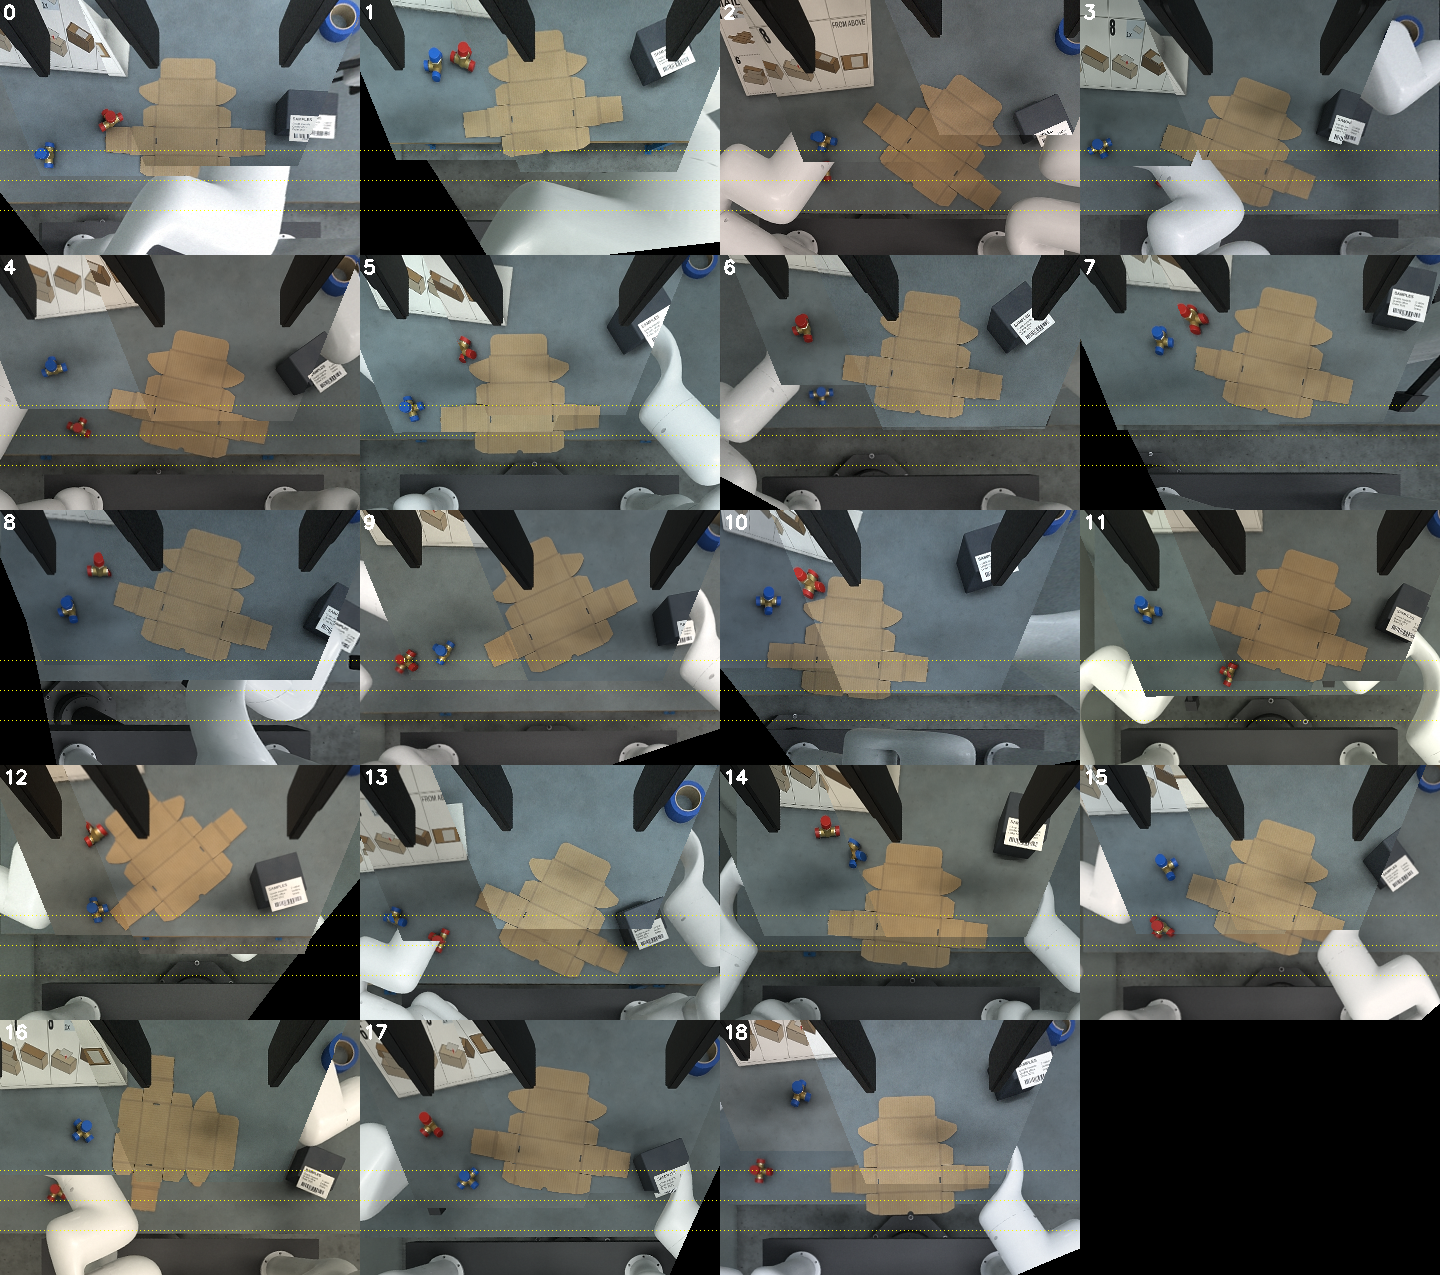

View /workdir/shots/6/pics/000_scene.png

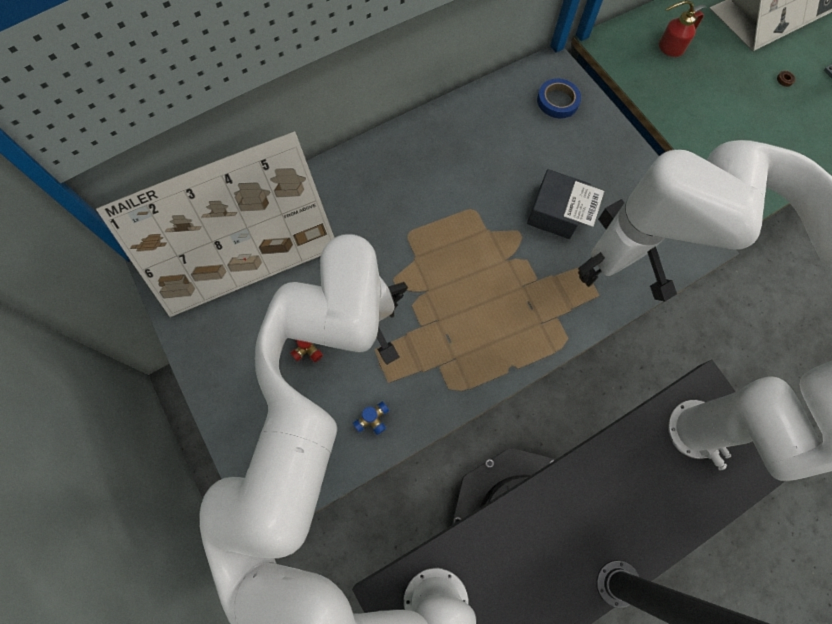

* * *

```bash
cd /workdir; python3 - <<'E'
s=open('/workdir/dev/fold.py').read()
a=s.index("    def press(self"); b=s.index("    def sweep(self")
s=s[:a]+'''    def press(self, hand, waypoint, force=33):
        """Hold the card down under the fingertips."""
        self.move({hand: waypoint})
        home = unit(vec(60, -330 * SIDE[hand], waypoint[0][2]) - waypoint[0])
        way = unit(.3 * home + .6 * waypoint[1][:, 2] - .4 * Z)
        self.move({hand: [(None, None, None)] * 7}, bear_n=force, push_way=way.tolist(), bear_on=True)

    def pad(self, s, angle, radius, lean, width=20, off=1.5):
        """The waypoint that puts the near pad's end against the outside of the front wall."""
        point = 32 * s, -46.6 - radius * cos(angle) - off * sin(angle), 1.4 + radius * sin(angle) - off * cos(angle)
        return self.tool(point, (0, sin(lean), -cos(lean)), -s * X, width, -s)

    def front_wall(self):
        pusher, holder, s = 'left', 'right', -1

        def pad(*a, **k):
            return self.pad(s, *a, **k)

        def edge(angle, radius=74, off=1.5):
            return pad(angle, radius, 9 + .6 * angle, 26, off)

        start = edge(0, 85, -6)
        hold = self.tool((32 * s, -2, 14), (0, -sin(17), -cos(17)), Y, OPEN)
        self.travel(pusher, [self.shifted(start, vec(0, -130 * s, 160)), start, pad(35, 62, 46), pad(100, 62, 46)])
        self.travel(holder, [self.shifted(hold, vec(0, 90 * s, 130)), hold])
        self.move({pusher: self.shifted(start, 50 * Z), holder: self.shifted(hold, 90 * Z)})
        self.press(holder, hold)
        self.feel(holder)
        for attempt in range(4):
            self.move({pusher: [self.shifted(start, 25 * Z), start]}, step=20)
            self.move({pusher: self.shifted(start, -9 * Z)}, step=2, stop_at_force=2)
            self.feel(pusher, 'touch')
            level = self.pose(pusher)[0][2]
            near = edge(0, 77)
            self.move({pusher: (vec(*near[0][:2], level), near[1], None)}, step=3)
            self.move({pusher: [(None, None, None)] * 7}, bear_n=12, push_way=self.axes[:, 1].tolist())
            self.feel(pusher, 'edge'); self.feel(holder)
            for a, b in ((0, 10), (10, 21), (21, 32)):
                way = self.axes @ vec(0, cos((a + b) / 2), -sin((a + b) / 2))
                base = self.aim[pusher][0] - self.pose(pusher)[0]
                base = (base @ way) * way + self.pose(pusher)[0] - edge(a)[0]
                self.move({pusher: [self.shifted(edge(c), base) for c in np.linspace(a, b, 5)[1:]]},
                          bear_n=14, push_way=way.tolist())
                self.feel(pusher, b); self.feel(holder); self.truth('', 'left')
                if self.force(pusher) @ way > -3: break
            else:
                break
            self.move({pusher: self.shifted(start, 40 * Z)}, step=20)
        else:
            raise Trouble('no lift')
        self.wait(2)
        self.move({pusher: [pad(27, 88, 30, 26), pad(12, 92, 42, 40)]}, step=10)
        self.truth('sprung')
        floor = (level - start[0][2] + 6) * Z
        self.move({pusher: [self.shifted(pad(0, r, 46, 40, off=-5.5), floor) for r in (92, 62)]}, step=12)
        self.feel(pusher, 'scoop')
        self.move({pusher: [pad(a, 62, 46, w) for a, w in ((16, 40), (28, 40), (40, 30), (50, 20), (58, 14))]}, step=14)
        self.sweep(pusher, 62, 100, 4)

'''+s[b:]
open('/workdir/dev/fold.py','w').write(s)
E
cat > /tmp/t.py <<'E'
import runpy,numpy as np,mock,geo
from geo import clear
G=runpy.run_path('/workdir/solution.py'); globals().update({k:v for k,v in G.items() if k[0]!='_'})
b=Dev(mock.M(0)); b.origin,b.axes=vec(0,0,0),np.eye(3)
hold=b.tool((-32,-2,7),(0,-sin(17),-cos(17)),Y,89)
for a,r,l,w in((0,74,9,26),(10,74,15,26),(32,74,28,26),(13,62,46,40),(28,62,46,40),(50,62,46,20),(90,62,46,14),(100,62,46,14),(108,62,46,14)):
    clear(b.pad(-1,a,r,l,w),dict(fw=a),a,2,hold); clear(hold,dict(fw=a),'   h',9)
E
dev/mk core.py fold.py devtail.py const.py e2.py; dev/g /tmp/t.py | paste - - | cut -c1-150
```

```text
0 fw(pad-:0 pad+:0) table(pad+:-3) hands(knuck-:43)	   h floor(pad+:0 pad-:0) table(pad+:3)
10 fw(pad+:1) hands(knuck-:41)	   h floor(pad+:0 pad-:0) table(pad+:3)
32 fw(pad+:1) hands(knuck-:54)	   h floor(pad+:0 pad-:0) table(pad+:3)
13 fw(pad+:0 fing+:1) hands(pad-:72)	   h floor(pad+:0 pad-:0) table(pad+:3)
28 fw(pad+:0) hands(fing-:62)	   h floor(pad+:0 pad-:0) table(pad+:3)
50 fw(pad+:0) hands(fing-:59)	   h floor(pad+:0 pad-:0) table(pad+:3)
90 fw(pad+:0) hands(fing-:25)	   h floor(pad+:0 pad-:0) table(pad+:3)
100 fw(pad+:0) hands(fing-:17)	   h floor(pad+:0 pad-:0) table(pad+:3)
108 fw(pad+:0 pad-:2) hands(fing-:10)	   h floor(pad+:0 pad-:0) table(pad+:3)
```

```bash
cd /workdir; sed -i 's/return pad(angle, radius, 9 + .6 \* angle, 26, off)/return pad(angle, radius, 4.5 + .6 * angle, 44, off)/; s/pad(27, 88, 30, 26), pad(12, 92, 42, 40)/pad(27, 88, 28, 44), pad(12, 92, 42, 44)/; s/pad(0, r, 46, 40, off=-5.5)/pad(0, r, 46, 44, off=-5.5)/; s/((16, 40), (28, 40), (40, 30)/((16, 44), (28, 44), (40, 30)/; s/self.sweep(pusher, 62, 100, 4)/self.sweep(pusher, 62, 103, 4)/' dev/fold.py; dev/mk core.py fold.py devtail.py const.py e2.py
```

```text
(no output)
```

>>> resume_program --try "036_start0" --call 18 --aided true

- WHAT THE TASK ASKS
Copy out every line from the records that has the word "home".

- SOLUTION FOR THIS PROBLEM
        home = unit(vec(60, -330 * SIDE[hand], waypoint[0][2]) - waypoint[0])
        way = unit(.3 * home + .6 * waypoint[1][:, 2] - .4 * Z)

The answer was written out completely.